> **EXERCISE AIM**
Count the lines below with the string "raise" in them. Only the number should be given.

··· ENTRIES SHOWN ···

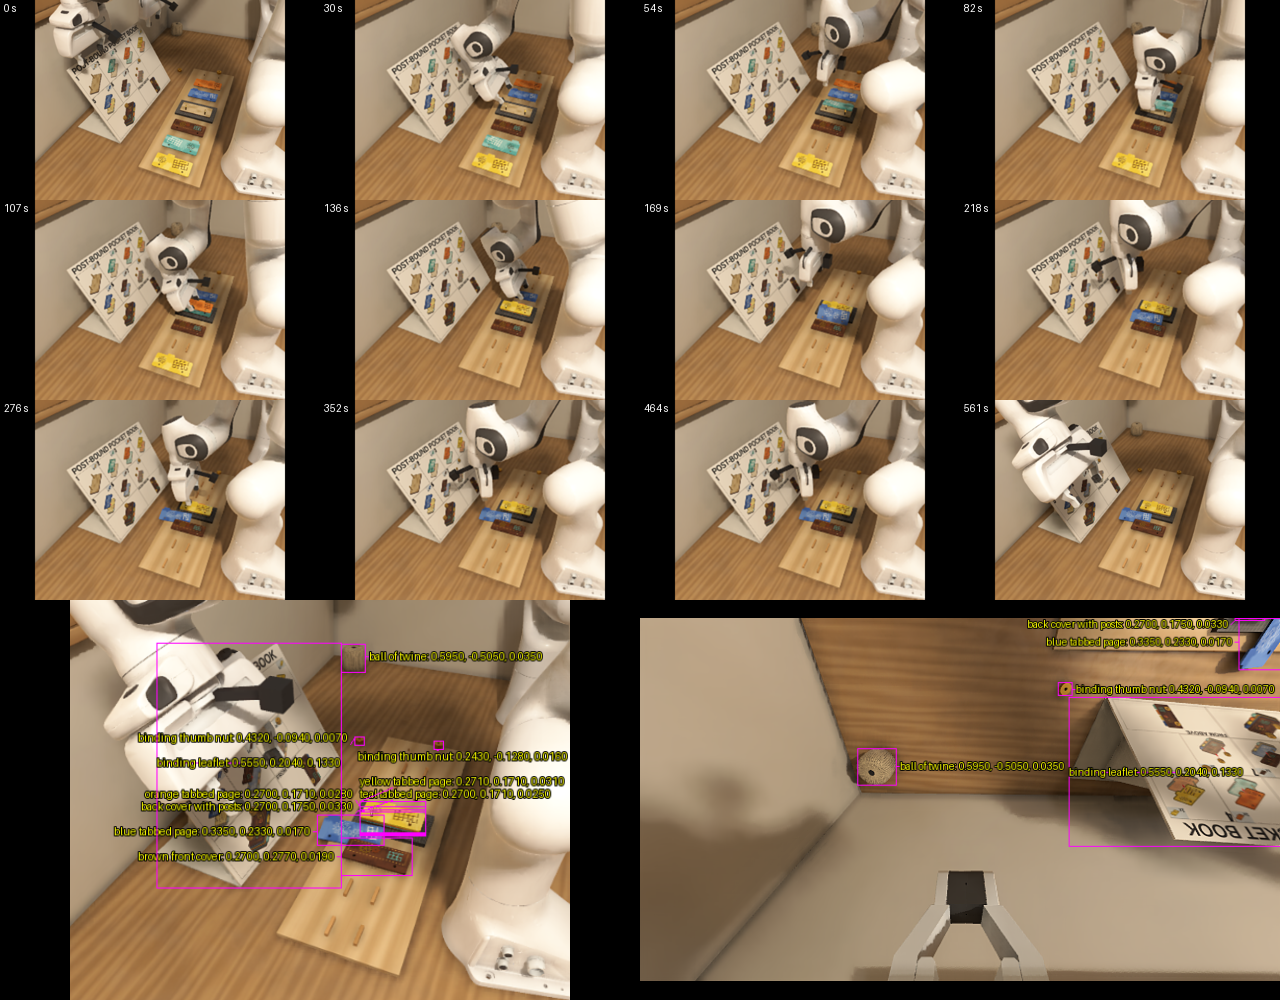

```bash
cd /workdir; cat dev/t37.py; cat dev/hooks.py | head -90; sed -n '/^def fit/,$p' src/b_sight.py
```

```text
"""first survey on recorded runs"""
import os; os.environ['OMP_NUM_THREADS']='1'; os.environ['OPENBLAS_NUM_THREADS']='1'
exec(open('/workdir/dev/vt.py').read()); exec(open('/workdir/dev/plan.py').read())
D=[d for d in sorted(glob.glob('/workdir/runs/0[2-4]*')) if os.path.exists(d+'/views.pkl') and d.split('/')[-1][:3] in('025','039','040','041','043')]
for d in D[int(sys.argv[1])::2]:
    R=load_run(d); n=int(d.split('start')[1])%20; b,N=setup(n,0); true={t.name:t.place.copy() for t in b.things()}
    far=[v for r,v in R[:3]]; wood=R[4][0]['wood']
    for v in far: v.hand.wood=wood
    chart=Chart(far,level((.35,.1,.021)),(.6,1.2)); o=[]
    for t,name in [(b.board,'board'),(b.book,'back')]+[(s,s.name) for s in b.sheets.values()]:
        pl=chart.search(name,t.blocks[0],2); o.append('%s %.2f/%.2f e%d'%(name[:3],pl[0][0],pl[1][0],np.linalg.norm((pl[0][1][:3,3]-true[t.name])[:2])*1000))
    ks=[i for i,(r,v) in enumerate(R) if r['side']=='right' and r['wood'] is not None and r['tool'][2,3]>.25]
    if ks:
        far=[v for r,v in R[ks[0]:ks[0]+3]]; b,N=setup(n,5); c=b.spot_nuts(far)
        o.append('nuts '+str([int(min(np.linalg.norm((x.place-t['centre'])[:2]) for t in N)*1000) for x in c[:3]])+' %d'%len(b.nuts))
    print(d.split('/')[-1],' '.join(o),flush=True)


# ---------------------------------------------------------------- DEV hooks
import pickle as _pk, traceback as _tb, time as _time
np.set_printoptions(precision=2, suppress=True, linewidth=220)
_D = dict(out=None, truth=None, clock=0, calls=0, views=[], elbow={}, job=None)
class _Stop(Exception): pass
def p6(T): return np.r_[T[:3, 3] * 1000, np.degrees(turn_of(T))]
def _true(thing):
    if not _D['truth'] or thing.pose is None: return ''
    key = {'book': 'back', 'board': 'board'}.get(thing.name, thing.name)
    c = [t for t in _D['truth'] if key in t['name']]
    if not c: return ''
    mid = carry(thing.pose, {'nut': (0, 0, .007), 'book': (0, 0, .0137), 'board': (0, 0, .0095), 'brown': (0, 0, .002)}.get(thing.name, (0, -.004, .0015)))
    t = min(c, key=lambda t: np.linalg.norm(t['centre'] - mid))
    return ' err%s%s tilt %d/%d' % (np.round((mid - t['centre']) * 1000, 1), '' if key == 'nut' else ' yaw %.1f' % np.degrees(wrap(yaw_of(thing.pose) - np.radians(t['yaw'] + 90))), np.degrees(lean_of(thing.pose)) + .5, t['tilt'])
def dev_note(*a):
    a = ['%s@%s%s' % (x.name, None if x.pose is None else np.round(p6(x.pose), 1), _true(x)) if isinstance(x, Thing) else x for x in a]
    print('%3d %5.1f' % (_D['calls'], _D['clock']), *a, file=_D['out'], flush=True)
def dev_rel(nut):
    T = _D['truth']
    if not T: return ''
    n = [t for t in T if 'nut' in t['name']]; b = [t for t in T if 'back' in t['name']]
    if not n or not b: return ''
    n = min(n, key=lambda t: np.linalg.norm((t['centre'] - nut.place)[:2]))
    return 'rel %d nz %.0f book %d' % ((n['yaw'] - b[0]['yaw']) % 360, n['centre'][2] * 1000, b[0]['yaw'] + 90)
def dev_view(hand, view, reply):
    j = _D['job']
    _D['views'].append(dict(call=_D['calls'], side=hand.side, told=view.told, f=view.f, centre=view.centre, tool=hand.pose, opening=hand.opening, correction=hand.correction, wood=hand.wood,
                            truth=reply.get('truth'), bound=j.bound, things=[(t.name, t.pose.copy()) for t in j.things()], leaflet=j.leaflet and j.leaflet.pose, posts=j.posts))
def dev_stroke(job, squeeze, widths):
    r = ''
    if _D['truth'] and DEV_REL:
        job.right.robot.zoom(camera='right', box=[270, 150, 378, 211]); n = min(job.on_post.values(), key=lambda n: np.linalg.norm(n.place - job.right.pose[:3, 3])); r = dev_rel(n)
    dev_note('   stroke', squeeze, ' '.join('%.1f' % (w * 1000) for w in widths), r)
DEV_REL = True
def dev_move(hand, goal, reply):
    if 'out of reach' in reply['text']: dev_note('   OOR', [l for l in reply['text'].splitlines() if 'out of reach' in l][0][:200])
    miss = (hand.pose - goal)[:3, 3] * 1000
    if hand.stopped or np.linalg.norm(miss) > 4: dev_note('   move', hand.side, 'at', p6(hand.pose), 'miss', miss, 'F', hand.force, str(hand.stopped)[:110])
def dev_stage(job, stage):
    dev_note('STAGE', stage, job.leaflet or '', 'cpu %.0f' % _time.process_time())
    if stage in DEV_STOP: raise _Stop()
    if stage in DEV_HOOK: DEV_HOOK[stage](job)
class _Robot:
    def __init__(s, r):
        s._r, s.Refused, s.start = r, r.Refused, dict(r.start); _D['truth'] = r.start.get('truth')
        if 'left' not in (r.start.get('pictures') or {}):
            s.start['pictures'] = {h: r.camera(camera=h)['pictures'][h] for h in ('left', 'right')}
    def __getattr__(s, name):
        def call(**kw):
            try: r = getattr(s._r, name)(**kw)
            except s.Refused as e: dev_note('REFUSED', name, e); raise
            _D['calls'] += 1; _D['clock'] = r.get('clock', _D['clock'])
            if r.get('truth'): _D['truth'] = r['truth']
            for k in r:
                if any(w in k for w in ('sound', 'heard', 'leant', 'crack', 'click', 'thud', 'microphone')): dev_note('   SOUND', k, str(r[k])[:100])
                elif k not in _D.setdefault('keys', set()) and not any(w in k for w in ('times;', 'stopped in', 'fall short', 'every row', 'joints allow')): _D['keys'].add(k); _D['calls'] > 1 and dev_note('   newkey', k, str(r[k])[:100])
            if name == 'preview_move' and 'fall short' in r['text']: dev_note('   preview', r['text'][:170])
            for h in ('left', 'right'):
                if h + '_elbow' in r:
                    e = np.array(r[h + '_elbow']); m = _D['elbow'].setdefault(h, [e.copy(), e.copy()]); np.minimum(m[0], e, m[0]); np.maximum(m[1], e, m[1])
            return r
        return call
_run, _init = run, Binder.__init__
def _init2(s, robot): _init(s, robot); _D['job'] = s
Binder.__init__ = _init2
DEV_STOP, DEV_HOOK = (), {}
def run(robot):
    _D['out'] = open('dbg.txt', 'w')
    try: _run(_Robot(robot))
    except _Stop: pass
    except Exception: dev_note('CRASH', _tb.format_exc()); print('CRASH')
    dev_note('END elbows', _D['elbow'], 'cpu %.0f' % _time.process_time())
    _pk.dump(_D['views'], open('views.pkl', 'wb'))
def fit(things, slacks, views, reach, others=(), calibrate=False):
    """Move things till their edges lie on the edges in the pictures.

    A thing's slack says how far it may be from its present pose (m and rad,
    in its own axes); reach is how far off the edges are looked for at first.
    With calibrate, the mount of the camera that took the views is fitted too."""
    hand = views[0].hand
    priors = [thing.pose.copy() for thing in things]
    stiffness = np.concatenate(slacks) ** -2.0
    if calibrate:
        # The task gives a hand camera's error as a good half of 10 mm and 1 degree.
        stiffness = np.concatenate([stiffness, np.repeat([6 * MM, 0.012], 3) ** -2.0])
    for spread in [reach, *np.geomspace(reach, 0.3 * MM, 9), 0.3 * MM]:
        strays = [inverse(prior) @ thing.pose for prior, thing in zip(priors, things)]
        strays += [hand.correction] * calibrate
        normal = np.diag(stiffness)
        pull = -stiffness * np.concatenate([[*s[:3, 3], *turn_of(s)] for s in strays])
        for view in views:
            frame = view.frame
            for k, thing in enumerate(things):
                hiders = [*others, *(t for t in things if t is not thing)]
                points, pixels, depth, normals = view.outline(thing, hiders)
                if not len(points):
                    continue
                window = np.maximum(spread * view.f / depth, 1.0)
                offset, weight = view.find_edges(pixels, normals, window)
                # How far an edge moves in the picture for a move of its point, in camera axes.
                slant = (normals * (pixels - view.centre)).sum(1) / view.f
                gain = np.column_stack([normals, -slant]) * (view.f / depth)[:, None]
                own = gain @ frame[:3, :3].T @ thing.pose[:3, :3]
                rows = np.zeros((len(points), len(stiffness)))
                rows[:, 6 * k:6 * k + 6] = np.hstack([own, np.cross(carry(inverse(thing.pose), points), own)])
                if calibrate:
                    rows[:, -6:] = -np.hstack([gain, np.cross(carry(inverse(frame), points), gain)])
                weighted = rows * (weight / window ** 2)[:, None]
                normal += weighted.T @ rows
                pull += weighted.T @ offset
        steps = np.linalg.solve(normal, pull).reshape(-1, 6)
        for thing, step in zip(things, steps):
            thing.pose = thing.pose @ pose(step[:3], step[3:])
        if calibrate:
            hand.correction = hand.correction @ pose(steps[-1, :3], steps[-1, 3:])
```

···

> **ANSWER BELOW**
2